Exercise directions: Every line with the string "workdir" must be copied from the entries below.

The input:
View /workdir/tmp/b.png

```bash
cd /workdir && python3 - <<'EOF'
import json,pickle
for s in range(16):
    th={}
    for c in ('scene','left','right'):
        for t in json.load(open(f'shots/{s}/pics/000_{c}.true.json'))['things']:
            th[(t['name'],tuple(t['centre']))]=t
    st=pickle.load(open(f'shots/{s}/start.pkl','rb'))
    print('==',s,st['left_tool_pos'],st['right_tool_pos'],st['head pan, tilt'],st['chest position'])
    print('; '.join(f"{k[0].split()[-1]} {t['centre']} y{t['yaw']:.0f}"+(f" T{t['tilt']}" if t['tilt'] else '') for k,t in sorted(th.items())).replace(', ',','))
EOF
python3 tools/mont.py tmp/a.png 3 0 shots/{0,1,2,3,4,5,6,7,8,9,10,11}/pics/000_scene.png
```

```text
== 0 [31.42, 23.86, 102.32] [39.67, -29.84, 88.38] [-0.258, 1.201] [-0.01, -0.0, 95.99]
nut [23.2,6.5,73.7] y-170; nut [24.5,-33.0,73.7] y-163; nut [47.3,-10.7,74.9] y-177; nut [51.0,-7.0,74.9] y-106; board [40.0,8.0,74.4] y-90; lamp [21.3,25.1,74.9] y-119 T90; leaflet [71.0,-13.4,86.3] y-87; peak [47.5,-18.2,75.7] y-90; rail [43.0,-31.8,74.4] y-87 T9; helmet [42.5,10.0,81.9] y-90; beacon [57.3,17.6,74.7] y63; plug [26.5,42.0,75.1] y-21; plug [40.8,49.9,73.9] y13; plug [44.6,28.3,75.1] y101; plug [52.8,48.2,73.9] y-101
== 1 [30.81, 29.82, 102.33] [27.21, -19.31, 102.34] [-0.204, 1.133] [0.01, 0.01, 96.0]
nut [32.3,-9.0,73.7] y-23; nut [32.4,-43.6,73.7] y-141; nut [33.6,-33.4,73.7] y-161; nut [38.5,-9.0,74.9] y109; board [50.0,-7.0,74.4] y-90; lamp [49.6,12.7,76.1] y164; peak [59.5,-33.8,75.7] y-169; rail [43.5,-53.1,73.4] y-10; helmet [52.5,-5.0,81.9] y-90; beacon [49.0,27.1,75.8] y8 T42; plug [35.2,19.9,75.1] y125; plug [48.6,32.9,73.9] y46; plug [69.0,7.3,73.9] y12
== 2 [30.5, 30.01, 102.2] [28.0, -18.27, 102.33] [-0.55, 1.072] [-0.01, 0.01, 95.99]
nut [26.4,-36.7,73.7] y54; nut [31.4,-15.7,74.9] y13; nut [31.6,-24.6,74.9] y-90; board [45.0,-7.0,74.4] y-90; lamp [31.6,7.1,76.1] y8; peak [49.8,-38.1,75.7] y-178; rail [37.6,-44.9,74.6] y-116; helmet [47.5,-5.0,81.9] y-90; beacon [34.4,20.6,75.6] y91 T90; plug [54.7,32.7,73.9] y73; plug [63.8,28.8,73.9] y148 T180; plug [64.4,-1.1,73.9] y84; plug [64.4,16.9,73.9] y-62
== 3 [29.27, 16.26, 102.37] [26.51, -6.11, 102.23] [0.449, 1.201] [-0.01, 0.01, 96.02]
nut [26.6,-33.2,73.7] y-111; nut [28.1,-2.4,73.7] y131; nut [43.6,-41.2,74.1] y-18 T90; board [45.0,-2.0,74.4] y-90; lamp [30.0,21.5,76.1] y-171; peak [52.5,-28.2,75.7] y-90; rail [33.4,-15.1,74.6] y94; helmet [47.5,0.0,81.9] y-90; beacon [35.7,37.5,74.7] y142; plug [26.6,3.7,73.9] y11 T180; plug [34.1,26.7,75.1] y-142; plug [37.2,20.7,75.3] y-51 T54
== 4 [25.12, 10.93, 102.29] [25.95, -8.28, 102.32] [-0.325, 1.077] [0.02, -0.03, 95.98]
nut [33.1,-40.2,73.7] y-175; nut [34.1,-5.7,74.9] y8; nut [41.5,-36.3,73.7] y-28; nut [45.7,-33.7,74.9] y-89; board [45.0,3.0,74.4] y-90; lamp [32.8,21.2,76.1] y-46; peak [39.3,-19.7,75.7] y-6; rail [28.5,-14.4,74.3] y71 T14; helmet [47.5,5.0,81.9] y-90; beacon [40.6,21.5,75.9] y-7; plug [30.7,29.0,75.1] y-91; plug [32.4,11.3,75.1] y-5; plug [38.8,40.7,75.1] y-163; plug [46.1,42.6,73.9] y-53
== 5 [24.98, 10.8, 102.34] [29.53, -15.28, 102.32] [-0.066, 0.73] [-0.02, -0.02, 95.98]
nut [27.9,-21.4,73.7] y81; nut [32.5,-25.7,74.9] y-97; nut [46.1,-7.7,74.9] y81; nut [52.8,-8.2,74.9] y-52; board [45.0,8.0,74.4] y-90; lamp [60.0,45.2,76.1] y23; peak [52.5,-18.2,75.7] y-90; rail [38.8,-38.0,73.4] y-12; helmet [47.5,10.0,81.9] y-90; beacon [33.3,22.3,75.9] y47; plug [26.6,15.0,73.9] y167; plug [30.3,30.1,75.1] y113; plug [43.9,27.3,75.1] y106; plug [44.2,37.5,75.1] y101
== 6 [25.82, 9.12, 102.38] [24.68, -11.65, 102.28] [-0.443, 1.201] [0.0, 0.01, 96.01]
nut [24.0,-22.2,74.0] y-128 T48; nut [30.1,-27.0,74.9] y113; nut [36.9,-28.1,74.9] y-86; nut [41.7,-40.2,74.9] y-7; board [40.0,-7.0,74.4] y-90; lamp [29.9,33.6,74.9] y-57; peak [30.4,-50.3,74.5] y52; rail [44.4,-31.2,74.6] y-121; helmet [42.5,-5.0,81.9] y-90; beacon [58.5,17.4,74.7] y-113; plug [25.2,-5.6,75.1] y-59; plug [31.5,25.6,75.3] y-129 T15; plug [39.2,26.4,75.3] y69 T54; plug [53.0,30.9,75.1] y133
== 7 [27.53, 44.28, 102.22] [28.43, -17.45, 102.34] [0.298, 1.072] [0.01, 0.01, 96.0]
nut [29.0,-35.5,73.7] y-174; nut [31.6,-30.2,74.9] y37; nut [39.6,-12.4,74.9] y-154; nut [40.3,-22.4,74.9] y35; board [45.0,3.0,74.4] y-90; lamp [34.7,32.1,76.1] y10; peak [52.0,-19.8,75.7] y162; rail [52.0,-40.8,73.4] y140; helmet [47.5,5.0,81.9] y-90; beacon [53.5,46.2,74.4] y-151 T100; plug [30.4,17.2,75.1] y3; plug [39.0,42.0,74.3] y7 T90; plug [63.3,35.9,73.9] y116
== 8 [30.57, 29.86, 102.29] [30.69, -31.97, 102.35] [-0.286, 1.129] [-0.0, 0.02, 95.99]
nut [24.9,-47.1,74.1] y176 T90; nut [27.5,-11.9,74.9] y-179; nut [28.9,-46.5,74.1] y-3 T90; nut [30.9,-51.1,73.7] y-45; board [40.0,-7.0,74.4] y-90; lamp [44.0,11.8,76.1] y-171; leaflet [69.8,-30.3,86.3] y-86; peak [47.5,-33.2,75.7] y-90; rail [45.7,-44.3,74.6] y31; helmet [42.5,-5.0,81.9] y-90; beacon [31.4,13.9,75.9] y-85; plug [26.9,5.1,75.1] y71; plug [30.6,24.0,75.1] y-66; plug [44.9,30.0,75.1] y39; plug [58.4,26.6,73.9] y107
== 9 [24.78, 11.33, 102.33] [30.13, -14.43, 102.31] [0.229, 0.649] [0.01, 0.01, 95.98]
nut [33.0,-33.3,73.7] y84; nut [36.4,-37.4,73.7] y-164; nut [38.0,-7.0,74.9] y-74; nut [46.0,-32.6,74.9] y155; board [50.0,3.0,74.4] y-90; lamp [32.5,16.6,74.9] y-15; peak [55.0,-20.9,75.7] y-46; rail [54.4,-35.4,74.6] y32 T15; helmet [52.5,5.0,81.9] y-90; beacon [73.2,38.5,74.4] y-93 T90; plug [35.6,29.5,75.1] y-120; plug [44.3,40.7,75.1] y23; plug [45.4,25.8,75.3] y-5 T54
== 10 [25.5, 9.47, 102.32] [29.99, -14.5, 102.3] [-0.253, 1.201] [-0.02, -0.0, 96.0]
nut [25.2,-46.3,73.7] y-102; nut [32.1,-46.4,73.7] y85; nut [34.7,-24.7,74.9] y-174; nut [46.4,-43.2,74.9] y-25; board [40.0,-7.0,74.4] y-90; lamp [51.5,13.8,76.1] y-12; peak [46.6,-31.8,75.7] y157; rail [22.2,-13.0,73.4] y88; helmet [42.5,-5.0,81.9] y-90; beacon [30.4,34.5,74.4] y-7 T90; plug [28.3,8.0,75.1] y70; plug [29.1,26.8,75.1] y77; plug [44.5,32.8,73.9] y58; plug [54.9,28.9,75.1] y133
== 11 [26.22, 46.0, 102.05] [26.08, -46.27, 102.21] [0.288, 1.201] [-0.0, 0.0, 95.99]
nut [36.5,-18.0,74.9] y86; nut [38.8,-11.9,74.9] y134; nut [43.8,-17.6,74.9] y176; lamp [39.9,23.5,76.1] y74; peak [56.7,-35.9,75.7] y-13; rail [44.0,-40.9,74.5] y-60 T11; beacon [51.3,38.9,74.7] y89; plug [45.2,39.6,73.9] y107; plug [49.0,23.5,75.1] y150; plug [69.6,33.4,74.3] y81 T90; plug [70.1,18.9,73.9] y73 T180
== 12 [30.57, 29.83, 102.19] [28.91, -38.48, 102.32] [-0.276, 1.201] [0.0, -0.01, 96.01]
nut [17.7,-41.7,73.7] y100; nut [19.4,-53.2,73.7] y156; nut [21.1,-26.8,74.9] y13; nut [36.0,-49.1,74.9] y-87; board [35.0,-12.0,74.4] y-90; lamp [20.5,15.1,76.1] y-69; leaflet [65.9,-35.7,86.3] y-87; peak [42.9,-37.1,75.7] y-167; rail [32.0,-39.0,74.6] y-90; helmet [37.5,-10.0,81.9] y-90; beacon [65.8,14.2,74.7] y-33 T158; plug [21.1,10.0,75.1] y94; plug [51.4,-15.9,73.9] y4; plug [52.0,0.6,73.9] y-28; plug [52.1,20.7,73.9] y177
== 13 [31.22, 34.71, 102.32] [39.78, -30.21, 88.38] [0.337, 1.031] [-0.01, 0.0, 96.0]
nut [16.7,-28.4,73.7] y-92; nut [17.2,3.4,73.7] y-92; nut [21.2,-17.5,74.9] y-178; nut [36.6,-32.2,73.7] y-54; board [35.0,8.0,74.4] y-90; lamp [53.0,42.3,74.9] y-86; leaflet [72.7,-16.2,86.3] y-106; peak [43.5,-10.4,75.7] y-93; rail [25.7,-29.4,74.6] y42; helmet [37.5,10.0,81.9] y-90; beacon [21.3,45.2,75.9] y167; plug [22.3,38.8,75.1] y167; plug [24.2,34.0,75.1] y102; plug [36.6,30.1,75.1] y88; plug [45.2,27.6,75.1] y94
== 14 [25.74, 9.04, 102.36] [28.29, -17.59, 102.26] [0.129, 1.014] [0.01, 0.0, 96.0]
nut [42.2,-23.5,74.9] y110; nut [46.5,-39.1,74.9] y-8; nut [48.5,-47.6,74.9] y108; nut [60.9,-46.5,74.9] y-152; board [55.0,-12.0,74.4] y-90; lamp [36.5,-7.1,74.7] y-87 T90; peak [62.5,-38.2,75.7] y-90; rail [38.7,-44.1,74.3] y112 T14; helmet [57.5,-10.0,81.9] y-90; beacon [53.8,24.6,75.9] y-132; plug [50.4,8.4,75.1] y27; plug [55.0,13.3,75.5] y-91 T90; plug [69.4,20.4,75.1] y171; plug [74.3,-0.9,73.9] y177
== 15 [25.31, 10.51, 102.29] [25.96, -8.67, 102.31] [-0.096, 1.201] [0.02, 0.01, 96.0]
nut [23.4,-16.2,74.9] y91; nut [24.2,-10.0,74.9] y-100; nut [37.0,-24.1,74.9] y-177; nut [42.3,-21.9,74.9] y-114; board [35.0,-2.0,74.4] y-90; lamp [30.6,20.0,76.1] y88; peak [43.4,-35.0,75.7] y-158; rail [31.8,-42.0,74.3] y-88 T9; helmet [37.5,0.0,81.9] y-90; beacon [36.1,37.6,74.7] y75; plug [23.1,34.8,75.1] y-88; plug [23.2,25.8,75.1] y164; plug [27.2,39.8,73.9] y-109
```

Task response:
View /workdir/tmp/b.png
cd /workdir && python3 - <<'EOF'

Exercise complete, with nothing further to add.